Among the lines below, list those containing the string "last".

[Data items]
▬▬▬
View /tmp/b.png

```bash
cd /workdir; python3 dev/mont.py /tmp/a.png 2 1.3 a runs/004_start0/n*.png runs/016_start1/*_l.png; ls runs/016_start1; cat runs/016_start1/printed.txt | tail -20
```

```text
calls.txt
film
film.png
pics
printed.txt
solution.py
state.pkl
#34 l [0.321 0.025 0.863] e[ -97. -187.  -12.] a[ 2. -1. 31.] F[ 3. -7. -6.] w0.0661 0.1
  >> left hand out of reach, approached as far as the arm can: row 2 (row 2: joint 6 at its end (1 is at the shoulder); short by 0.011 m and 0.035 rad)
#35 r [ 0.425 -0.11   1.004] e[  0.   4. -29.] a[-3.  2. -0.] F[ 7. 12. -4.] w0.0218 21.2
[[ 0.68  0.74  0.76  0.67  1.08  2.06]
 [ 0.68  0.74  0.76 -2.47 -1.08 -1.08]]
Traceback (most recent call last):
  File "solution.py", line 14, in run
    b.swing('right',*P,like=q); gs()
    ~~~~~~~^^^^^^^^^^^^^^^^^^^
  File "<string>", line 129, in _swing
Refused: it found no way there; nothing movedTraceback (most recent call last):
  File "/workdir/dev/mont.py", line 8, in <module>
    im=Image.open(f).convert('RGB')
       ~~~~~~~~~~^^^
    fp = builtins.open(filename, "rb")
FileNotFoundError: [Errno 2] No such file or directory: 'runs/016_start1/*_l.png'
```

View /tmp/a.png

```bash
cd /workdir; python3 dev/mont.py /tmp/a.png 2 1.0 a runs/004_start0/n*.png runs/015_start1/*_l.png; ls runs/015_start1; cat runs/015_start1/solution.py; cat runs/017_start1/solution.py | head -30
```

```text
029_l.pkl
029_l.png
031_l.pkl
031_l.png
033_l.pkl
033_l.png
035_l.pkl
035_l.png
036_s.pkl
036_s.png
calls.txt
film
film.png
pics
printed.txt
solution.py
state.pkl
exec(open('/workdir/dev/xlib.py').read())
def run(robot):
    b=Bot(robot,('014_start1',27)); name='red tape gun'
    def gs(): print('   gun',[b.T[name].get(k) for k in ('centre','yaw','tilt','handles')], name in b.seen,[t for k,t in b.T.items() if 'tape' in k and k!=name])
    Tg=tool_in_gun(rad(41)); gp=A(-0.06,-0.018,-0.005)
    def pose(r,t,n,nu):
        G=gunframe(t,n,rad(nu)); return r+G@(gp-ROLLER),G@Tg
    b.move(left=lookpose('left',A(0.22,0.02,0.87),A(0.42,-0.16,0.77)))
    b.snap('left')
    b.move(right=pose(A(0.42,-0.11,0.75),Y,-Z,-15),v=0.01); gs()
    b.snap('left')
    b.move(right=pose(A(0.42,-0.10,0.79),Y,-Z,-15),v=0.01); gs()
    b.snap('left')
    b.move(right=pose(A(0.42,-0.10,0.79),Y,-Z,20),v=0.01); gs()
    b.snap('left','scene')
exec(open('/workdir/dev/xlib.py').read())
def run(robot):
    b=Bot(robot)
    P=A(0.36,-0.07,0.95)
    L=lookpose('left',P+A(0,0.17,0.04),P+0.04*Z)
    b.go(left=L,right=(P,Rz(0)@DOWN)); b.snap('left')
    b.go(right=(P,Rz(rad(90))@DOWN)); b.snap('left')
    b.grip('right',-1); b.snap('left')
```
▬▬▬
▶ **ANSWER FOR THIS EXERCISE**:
Traceback (most recent call last):
Refused: it found no way there; nothing movedTraceback (most recent call last):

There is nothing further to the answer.